Exit polling for Tuesday's Republican contest in Ohio, a national bellwether state, suggest that the rise of abortion and contraception as election issues, and a week of controversy surrounding right-wing talk show host Limbaugh, affected the election.
Romney won by 3 percentage points among women but by much larger margins among two groups in particular: working women and single women.
Santorum, a social conservative and devout Catholic, has put issues like abortion, birth control, religion's role in society and a woman's place in the workforce in the campaign spotlight as Republicans compete for their party's nomination to face Democratic President Barack Obama in November.
That shored up his support among the most conservative Republican voters but threatens to drain votes from moderates and especially younger women voters.
On Tuesday, only 21 percent of Ohio's voters were identified as women who work. But of those, Romney bested Santorum by a 8-point margin. And unmarried women of all ages favored Romney by 17 points, 45 percent to 28 percent.
Romney's margin of support among those groups was much greater in Ohio than just a week ago, when the former Massachusetts governor narrowly won in Michigan.
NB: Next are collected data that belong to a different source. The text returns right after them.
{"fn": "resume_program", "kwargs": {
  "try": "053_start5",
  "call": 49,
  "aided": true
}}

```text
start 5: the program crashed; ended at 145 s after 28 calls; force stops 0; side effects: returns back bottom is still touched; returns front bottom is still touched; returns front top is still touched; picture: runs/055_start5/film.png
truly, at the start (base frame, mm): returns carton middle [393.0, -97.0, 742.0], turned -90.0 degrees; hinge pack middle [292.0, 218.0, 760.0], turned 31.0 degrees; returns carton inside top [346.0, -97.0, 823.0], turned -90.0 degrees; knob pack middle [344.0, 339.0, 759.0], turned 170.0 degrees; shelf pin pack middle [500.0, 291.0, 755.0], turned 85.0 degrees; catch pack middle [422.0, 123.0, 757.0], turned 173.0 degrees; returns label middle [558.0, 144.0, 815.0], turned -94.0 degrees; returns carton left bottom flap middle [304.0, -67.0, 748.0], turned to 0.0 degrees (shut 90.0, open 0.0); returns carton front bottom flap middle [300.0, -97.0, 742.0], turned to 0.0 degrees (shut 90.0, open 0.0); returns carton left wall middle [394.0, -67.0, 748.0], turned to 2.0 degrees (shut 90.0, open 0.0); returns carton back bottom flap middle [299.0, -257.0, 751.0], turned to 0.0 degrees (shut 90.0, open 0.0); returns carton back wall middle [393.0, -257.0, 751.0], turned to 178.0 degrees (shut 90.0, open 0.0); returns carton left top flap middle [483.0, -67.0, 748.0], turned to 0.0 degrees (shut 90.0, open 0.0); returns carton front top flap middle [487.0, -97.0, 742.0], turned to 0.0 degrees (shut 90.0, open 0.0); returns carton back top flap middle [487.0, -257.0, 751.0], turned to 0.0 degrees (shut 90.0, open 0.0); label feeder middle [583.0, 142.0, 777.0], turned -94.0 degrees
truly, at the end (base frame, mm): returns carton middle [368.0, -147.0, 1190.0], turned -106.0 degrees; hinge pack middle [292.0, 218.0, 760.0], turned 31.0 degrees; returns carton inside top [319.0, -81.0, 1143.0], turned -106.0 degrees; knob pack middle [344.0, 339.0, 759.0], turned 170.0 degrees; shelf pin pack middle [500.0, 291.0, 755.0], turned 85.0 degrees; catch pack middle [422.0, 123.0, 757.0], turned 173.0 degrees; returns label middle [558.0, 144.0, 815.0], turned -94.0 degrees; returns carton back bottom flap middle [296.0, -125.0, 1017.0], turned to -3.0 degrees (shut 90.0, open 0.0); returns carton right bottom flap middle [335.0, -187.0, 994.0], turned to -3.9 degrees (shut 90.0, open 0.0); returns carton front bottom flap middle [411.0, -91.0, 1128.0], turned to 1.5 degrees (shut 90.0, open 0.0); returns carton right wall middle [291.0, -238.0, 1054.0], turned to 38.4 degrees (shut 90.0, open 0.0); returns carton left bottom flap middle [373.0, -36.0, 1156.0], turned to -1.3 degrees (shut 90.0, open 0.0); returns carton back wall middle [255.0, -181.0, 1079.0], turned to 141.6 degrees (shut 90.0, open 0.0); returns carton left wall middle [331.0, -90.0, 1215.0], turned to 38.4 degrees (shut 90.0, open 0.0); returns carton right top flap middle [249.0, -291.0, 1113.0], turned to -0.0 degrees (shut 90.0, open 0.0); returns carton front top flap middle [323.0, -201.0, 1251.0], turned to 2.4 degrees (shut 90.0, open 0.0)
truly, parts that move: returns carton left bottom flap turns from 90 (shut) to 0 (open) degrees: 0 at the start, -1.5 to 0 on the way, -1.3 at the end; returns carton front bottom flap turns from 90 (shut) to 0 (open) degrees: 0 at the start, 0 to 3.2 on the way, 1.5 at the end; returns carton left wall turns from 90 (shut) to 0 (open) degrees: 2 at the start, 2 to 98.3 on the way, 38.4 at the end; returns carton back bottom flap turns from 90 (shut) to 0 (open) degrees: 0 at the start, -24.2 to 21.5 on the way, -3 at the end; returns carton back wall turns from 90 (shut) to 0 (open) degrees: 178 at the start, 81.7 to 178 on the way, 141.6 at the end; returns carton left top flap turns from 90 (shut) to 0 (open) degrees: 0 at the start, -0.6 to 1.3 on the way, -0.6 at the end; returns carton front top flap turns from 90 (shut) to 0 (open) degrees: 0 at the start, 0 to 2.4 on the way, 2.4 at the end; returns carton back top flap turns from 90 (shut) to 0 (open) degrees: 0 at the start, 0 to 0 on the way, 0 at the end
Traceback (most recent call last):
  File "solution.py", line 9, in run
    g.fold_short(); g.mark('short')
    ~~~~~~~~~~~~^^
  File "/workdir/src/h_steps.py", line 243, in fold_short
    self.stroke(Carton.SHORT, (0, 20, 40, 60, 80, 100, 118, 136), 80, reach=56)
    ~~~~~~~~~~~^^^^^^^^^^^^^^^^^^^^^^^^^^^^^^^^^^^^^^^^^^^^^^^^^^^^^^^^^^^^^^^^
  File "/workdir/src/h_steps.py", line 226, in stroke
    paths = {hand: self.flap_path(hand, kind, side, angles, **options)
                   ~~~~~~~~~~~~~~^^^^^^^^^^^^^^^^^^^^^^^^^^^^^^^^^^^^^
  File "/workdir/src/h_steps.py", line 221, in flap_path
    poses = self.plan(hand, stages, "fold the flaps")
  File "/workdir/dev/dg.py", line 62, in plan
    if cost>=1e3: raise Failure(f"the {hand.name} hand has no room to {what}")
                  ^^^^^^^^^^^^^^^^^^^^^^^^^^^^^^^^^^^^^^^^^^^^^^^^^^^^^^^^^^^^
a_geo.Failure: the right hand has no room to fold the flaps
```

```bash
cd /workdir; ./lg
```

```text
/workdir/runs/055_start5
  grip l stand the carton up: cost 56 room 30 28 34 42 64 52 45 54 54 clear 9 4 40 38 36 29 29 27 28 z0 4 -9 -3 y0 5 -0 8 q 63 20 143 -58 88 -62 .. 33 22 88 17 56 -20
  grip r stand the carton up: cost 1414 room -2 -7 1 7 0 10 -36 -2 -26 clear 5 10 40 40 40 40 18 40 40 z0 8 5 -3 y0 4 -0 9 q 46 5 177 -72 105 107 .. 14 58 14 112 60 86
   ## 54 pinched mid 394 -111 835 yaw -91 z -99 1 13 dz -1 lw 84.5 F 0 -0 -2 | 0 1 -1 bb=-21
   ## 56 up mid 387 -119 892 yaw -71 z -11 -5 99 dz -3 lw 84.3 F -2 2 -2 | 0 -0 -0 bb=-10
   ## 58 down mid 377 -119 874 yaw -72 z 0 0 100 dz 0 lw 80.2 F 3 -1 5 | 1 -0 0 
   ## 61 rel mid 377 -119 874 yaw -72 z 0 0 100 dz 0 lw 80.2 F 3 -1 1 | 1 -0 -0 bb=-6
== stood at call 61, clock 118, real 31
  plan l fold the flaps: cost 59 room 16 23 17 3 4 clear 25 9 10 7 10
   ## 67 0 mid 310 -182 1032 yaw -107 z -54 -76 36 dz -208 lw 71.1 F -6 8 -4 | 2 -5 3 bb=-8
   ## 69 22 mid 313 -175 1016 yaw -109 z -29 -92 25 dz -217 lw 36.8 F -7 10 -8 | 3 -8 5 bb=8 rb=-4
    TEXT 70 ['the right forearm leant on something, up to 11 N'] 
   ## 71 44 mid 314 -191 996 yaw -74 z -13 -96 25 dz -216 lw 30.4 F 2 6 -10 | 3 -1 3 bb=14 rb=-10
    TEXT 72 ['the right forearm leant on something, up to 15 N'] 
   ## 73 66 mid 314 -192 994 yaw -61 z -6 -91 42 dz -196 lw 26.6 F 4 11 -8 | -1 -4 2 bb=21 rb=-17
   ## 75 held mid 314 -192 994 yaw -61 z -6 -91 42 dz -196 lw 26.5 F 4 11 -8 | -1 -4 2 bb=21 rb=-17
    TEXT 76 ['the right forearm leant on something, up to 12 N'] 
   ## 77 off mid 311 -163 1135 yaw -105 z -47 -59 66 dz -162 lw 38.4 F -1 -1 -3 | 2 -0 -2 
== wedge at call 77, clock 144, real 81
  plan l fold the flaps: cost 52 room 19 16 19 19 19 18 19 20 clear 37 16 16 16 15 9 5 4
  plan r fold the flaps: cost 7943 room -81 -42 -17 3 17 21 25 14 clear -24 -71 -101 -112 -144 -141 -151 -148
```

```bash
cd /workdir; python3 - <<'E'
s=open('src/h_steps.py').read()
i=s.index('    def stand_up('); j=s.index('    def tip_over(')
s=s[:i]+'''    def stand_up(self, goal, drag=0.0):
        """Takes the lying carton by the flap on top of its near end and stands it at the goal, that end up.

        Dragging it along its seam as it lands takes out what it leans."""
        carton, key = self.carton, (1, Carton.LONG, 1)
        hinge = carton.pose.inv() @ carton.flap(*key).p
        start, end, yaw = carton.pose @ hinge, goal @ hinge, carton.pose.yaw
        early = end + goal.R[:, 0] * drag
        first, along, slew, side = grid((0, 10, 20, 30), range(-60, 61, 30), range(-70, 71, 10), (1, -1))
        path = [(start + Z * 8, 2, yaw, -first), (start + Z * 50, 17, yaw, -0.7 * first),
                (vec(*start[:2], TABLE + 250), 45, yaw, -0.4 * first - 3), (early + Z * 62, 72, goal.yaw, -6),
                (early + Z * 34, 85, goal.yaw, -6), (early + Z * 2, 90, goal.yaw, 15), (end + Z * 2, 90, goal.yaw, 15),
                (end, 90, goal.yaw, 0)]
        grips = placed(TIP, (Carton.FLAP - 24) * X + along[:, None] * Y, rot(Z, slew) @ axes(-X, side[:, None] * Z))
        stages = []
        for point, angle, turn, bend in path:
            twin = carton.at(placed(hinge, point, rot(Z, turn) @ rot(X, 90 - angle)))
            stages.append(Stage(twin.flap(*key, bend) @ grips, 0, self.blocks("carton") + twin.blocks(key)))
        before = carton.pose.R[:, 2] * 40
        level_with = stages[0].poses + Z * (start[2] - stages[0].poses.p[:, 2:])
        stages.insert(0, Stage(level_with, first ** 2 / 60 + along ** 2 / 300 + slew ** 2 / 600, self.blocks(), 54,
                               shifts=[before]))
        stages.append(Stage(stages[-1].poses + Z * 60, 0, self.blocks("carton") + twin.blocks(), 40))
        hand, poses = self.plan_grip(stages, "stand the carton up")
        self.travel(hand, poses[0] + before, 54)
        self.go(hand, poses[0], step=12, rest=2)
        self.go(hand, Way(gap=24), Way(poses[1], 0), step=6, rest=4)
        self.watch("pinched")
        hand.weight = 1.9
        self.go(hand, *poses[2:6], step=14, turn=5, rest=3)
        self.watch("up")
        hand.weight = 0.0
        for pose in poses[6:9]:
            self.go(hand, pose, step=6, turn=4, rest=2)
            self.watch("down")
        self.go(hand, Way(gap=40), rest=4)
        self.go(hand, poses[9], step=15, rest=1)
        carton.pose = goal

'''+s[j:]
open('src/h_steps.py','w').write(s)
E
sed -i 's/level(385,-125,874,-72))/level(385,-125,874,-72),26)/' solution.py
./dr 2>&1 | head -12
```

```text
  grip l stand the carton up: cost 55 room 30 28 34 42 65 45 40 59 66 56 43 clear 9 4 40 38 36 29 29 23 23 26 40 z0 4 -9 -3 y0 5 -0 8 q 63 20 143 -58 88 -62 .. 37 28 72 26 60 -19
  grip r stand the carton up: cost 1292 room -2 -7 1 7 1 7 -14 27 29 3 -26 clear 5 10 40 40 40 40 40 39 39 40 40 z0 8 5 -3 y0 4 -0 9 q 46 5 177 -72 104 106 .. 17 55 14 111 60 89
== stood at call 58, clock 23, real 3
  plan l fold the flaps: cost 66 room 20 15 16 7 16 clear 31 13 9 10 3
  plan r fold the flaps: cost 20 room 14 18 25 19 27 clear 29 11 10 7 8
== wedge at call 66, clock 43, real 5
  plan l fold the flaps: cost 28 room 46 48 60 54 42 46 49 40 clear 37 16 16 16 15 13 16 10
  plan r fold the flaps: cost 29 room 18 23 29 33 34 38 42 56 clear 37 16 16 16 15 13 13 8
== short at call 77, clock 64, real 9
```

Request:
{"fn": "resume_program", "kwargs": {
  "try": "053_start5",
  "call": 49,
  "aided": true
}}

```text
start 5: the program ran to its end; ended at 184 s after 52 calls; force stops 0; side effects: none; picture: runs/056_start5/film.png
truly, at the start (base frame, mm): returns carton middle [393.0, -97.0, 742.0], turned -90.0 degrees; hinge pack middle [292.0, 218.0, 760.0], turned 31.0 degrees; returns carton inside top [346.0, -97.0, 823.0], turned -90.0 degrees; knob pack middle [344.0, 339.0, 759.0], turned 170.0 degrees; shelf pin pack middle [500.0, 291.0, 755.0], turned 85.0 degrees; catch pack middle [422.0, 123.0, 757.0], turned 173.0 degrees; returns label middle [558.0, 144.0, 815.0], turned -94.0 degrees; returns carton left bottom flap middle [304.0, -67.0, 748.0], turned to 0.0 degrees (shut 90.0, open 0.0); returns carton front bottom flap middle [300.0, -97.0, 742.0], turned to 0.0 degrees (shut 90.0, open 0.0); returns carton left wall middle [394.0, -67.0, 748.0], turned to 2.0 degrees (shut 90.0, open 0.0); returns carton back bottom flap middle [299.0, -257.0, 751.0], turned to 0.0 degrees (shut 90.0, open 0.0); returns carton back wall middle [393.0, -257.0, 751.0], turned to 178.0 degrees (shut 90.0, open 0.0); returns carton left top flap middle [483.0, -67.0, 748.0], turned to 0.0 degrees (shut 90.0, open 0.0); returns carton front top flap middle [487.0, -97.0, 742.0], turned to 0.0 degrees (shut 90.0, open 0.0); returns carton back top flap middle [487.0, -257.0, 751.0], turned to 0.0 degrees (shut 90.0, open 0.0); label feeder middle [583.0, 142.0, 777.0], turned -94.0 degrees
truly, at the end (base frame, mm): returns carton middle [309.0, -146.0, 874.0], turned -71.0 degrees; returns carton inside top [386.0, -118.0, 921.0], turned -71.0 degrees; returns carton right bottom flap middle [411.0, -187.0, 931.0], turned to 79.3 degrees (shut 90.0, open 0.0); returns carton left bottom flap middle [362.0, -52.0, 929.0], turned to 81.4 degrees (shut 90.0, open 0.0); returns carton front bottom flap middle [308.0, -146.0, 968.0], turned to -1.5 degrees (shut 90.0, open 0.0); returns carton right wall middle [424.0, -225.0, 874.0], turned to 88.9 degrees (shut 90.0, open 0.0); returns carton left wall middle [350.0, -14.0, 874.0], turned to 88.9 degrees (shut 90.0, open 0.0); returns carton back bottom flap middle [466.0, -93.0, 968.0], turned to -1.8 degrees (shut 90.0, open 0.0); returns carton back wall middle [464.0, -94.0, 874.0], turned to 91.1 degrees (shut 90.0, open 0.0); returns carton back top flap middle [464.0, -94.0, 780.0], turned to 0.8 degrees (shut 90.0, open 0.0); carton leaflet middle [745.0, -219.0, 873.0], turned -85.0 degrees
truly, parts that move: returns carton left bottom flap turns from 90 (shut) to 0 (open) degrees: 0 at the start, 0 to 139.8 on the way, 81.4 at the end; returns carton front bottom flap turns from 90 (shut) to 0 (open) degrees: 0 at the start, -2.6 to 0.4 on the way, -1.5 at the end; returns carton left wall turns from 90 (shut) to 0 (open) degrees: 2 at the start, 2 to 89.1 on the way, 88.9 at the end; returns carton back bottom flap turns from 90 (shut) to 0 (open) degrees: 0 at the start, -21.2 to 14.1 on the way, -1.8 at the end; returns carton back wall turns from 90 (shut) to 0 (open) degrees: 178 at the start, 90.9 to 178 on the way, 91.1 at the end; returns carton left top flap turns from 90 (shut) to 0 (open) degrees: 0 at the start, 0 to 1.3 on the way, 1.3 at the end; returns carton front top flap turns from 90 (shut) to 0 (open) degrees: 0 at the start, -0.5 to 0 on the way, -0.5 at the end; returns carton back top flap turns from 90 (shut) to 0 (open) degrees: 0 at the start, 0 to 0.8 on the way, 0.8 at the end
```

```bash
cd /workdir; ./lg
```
"I was surprised in Michigan that there wasn't more of a move away from Santorum among women. But another week of information flow and the Rush Limbaugh effect are taking hold," said Krystal Ball, a Democratic strategist.
In more conservative states like Oklahoma, Romney did worse among single women. But Ohio is considered a swing state in the middle of the political spectrum and thus more reflective of a national trend.
'SLUT' COMMENT OUTRAGE
On his radio show last week, Limbaugh branded Georgetown University law student and activist Sandra Fluke a "slut" and a "prostitute" for speaking out in support of Obama's policies on insurance coverage for birth control.
The comments sparked outrage, and despite various apologies by Limbaugh, dozens of advertisers and some radio stations dumped the top-rated talk show, which reaches about 15 million listeners each week.
Santorum is the candidate most associated with an extreme position on women's issues and thus most likely to suffer at the ballot box from the Limbaugh flap.
"There continues to be overwhelming support and tolerance for the use of birth control, despite the recent 'Rush-tastic' Republican crusade," said Margie Omero of polling firm Momentum Analysis.
Ohio voter Michelle McMahon, 42, was one of those who voted for Romney with an eye on issues that affect women.
"Santorum's stances on social issues are too extreme - especially women's issues," said the homemaker who is finishing a Masters degree in accounting and financial management.
Male voters outnumbered women among Ohio Republicans by a narrow margin, as they do in most Republican primaries.
But the tables are turned in presidential elections when women typically vote at a higher rate than men. In 2008, women cast almost 10 million more votes than men, favoring Obama by 56 percent to 43 percent for John McCain.
After polls showed a trend of women away from the president, a Wall Street Journal/NBC poll this week found women are returning to Obama, approving of the president by 54 percent to 40 percent. Obama leads Romney by 55 percent to 37 percent among women.
A mid-February survey by consulting group Greenberg Quinlan Rosner for the progressive Democracy Corps, showed that just as unmarried women soundly rejected Santorum in the Ohio primary, they would reject Romney in a general election.
While Romney often sidesteps polarizing social issues, even Republican pundits said he lost an opportunity with women with his tepid response to Limbaugh's incendiary remarks. Romney said over the weekend "those aren't the words I would have chosen" and left it at that.
Romney, a former private equity kingpin, has tried to keep his campaign focused on the economy and job creation. Those issues are No. 1 for women too, his wife, Ann, told cheering supporters in Boston on Tuesday night.
"Do you know what women care about?" she said. "Women care about jobs. Women care about the economy. They care about their children and they care about the debt, and they're angry."